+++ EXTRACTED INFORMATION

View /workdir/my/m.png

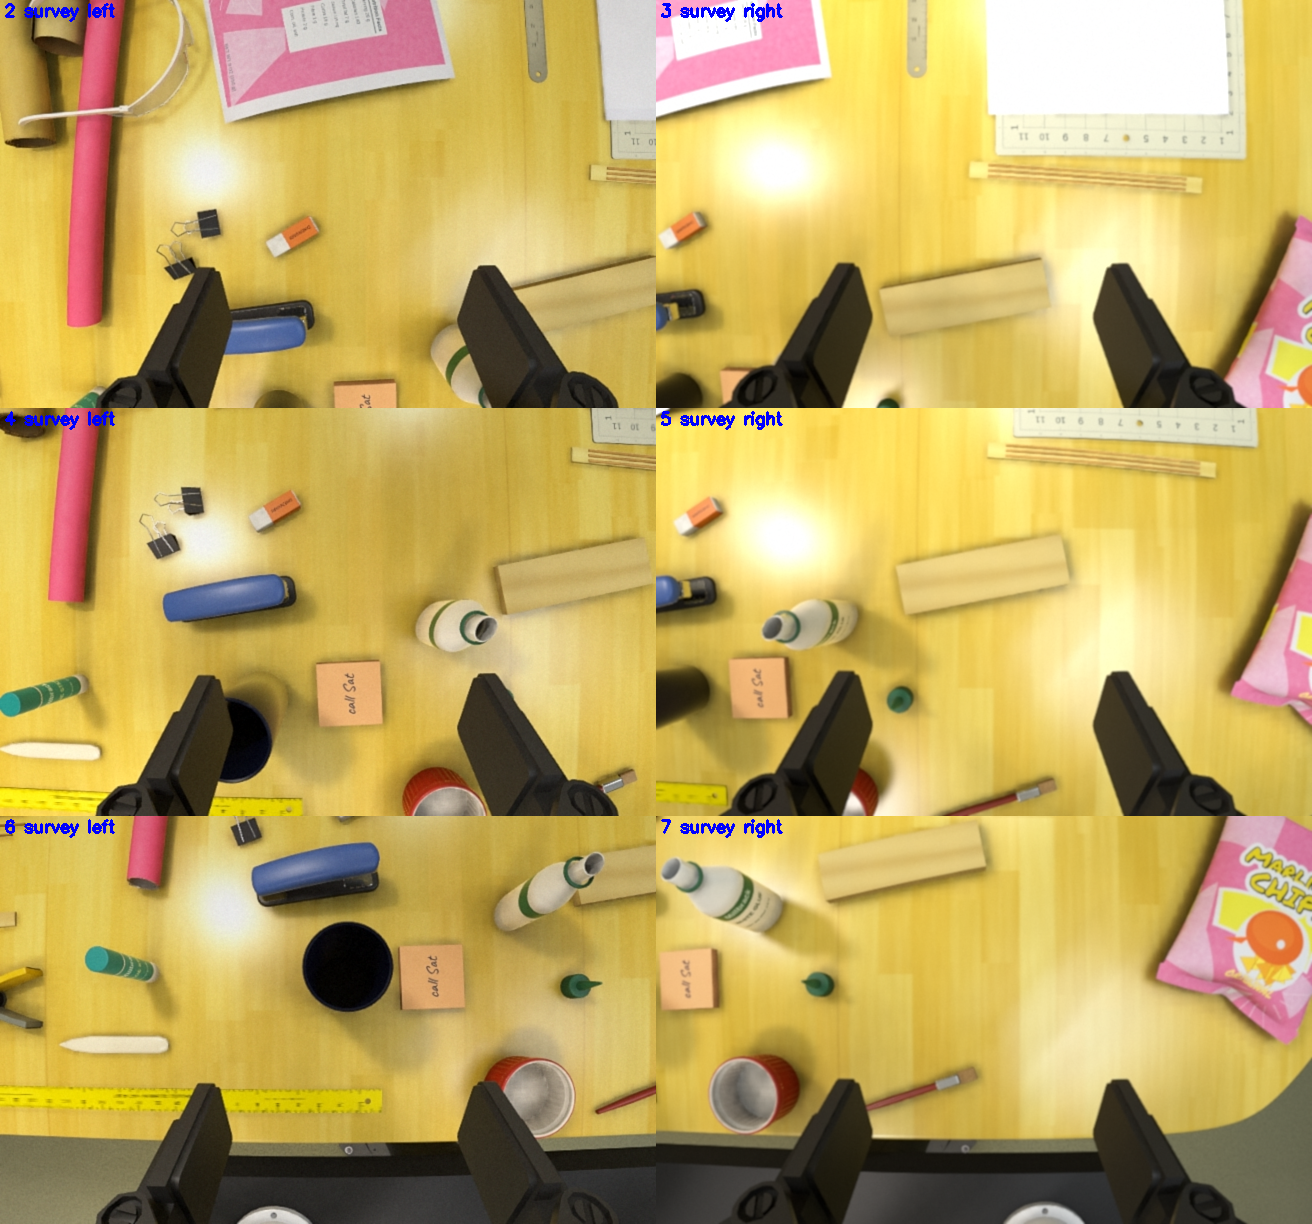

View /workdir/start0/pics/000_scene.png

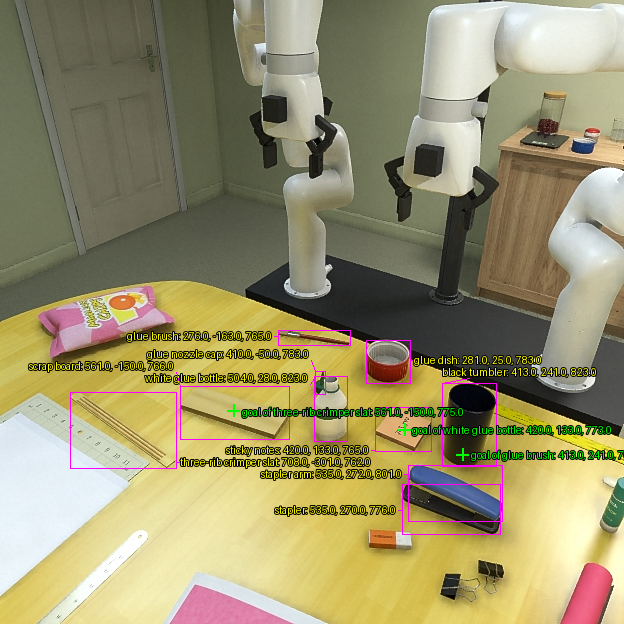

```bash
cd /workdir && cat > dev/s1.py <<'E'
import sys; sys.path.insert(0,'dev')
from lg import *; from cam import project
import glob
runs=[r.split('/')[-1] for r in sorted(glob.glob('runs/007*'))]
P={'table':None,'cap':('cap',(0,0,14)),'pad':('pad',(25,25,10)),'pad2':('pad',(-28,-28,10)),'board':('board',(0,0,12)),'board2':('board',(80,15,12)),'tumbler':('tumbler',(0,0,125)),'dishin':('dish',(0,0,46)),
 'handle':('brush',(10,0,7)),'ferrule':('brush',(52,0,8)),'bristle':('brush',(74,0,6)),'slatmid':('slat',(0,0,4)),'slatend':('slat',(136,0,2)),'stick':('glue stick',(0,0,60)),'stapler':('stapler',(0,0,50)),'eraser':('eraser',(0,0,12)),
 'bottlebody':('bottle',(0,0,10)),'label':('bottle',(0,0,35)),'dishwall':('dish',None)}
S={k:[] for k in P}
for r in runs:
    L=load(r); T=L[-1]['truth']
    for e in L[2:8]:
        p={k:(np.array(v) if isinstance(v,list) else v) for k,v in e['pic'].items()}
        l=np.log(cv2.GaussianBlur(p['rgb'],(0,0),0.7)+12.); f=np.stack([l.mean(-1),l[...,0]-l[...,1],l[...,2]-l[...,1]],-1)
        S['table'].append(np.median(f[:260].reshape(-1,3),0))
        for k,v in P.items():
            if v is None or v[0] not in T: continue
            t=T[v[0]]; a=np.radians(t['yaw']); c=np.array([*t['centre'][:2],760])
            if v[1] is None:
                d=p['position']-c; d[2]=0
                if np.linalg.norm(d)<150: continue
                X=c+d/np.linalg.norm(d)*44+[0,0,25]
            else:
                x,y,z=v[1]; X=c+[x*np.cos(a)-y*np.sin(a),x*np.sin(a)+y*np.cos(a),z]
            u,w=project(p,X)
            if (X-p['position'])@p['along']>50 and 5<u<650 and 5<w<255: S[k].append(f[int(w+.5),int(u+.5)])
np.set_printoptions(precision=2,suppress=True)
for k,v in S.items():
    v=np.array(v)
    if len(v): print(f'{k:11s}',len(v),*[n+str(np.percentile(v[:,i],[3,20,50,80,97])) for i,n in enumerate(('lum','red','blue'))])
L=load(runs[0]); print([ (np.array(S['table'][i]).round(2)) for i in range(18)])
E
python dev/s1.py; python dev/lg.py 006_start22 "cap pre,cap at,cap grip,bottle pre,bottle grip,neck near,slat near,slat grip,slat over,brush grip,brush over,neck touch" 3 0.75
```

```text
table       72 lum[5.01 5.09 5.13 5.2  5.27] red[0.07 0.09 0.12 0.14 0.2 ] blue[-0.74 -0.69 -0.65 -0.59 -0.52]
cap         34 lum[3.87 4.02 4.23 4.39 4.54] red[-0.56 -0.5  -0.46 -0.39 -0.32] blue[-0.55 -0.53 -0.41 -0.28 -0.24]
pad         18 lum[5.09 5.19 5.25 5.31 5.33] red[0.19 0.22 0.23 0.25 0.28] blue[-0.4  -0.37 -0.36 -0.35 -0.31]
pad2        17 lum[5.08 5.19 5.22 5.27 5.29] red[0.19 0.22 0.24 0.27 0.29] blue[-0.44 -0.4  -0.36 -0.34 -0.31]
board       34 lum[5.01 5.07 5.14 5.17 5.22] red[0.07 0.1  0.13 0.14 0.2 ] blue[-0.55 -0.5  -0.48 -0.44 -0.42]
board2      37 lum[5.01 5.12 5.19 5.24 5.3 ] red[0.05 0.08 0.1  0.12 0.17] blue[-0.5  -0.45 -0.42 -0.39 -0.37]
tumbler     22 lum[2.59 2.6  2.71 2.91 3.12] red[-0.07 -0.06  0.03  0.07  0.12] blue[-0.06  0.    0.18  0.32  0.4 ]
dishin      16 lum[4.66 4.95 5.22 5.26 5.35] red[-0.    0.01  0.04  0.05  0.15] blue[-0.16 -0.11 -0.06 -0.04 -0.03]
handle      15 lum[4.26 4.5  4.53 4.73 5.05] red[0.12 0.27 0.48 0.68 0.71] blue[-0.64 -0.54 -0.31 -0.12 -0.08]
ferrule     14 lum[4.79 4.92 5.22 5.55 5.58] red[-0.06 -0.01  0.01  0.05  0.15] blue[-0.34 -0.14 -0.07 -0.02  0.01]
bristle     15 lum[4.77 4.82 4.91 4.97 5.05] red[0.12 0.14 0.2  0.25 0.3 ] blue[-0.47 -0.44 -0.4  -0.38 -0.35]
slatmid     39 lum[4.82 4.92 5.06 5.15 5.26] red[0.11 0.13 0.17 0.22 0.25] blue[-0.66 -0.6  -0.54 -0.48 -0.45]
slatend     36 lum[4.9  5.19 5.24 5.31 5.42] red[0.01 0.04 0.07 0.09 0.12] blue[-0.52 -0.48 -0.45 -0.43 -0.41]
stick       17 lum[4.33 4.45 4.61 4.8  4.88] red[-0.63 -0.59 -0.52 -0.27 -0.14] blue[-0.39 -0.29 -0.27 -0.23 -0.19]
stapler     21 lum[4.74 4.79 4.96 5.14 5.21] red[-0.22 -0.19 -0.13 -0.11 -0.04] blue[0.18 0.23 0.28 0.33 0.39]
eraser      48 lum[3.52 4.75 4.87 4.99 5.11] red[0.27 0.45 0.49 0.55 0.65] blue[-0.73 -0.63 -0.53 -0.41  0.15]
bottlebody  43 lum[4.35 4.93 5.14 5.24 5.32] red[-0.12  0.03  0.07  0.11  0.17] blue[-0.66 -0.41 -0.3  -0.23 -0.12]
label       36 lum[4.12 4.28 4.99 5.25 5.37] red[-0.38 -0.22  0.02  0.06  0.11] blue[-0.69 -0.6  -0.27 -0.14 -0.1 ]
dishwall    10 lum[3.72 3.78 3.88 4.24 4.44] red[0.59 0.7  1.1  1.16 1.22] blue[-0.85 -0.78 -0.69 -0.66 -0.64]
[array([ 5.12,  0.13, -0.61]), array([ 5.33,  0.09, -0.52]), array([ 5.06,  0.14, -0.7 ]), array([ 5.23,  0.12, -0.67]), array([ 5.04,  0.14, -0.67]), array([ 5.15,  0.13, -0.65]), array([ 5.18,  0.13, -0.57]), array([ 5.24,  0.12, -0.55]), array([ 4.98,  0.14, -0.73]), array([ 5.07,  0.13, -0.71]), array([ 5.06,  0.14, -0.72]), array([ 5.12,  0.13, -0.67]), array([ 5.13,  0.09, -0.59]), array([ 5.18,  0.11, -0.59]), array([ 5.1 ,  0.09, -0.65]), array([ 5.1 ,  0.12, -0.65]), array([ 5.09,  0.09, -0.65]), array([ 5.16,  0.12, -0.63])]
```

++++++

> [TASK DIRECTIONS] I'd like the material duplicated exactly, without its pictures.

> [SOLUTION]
View /workdir/my/m.png


View /workdir/start0/pics/000_scene.png


```bash
cd /workdir && cat > dev/s1.py <<'E'
import sys; sys.path.insert(0,'dev')
from lg import *; from cam import project
import glob
runs=[r.split('/')[-1] for r in sorted(glob.glob('runs/007*'))]
P={'table':None,'cap':('cap',(0,0,14)),'pad':('pad',(25,25,10)),'pad2':('pad',(-28,-28,10)),'board':('board',(0,0,12)),'board2':('board',(80,15,12)),'tumbler':('tumbler',(0,0,125)),'dishin':('dish',(0,0,46)),
 'handle':('brush',(10,0,7)),'ferrule':('brush',(52,0,8)),'bristle':('brush',(74,0,6)),'slatmid':('slat',(0,0,4)),'slatend':('slat',(136,0,2)),'stick':('glue stick',(0,0,60)),'stapler':('stapler',(0,0,50)),'eraser':('eraser',(0,0,12)),
 'bottlebody':('bottle',(0,0,10)),'label':('bottle',(0,0,35)),'dishwall':('dish',None)}
S={k:[] for k in P}
for r in runs:
    L=load(r); T=L[-1]['truth']
    for e in L[2:8]:
        p={k:(np.array(v) if isinstance(v,list) else v) for k,v in e['pic'].items()}
        l=np.log(cv2.GaussianBlur(p['rgb'],(0,0),0.7)+12.); f=np.stack([l.mean(-1),l[...,0]-l[...,1],l[...,2]-l[...,1]],-1)
        S['table'].append(np.median(f[:260].reshape(-1,3),0))
        for k,v in P.items():
            if v is None or v[0] not in T: continue
            t=T[v[0]]; a=np.radians(t['yaw']); c=np.array([*t['centre'][:2],760])
            if v[1] is None:
                d=p['position']-c; d[2]=0
                if np.linalg.norm(d)<150: continue
                X=c+d/np.linalg.norm(d)*44+[0,0,25]
            else:
                x,y,z=v[1]; X=c+[x*np.cos(a)-y*np.sin(a),x*np.sin(a)+y*np.cos(a),z]
            u,w=project(p,X)
            if (X-p['position'])@p['along']>50 and 5<u<650 and 5<w<255: S[k].append(f[int(w+.5),int(u+.5)])
np.set_printoptions(precision=2,suppress=True)
for k,v in S.items():
    v=np.array(v)
    if len(v): print(f'{k:11s}',len(v),*[n+str(np.percentile(v[:,i],[3,20,50,80,97])) for i,n in enumerate(('lum','red','blue'))])
L=load(runs[0]); print([ (np.array(S['table'][i]).round(2)) for i in range(18)])
E
python dev/s1.py; python dev/lg.py 006_start22 "cap pre,cap at,cap grip,bottle pre,bottle grip,neck near,slat near,slat grip,slat over,brush grip,brush over,neck touch" 3 0.75
```

```text
table       72 lum[5.01 5.09 5.13 5.2  5.27] red[0.07 0.09 0.12 0.14 0.2 ] blue[-0.74 -0.69 -0.65 -0.59 -0.52]
cap         34 lum[3.87 4.02 4.23 4.39 4.54] red[-0.56 -0.5  -0.46 -0.39 -0.32] blue[-0.55 -0.53 -0.41 -0.28 -0.24]
pad         18 lum[5.09 5.19 5.25 5.31 5.33] red[0.19 0.22 0.23 0.25 0.28] blue[-0.4  -0.37 -0.36 -0.35 -0.31]
pad2        17 lum[5.08 5.19 5.22 5.27 5.29] red[0.19 0.22 0.24 0.27 0.29] blue[-0.44 -0.4  -0.36 -0.34 -0.31]
board       34 lum[5.01 5.07 5.14 5.17 5.22] red[0.07 0.1  0.13 0.14 0.2 ] blue[-0.55 -0.5  -0.48 -0.44 -0.42]
board2      37 lum[5.01 5.12 5.19 5.24 5.3 ] red[0.05 0.08 0.1  0.12 0.17] blue[-0.5  -0.45 -0.42 -0.39 -0.37]
tumbler     22 lum[2.59 2.6  2.71 2.91 3.12] red[-0.07 -0.06  0.03  0.07  0.12] blue[-0.06  0.    0.18  0.32  0.4 ]
dishin      16 lum[4.66 4.95 5.22 5.26 5.35] red[-0.    0.01  0.04  0.05  0.15] blue[-0.16 -0.11 -0.06 -0.04 -0.03]
handle      15 lum[4.26 4.5  4.53 4.73 5.05] red[0.12 0.27 0.48 0.68 0.71] blue[-0.64 -0.54 -0.31 -0.12 -0.08]
ferrule     14 lum[4.79 4.92 5.22 5.55 5.58] red[-0.06 -0.01  0.01  0.05  0.15] blue[-0.34 -0.14 -0.07 -0.02  0.01]
bristle     15 lum[4.77 4.82 4.91 4.97 5.05] red[0.12 0.14 0.2  0.25 0.3 ] blue[-0.47 -0.44 -0.4  -0.38 -0.35]
slatmid     39 lum[4.82 4.92 5.06 5.15 5.26] red[0.11 0.13 0.17 0.22 0.25] blue[-0.66 -0.6  -0.54 -0.48 -0.45]
slatend     36 lum[4.9  5.19 5.24 5.31 5.42] red[0.01 0.04 0.07 0.09 0.12] blue[-0.52 -0.48 -0.45 -0.43 -0.41]
stick       17 lum[4.33 4.45 4.61 4.8  4.88] red[-0.63 -0.59 -0.52 -0.27 -0.14] blue[-0.39 -0.29 -0.27 -0.23 -0.19]
stapler     21 lum[4.74 4.79 4.96 5.14 5.21] red[-0.22 -0.19 -0.13 -0.11 -0.04] blue[0.18 0.23 0.28 0.33 0.39]
eraser      48 lum[3.52 4.75 4.87 4.99 5.11] red[0.27 0.45 0.49 0.55 0.65] blue[-0.73 -0.63 -0.53 -0.41  0.15]
bottlebody  43 lum[4.35 4.93 5.14 5.24 5.32] red[-0.12  0.03  0.07  0.11  0.17] blue[-0.66 -0.41 -0.3  -0.23 -0.12]
label       36 lum[4.12 4.28 4.99 5.25 5.37] red[-0.38 -0.22  0.02  0.06  0.11] blue[-0.69 -0.6  -0.27 -0.14 -0.1 ]
dishwall    10 lum[3.72 3.78 3.88 4.24 4.44] red[0.59 0.7  1.1  1.16 1.22] blue[-0.85 -0.78 -0.69 -0.66 -0.64]
[array([ 5.12,  0.13, -0.61]), array([ 5.33,  0.09, -0.52]), array([ 5.06,  0.14, -0.7 ]), array([ 5.23,  0.12, -0.67]), array([ 5.04,  0.14, -0.67]), array([ 5.15,  0.13, -0.65]), array([ 5.18,  0.13, -0.57]), array([ 5.24,  0.12, -0.55]), array([ 4.98,  0.14, -0.73]), array([ 5.07,  0.13, -0.71]), array([ 5.06,  0.14, -0.72]), array([ 5.12,  0.13, -0.67]), array([ 5.13,  0.09, -0.59]), array([ 5.18,  0.11, -0.59]), array([ 5.1 ,  0.09, -0.65]), array([ 5.1 ,  0.12, -0.65]), array([ 5.09,  0.09, -0.65]), array([ 5.16,  0.12, -0.63])]
```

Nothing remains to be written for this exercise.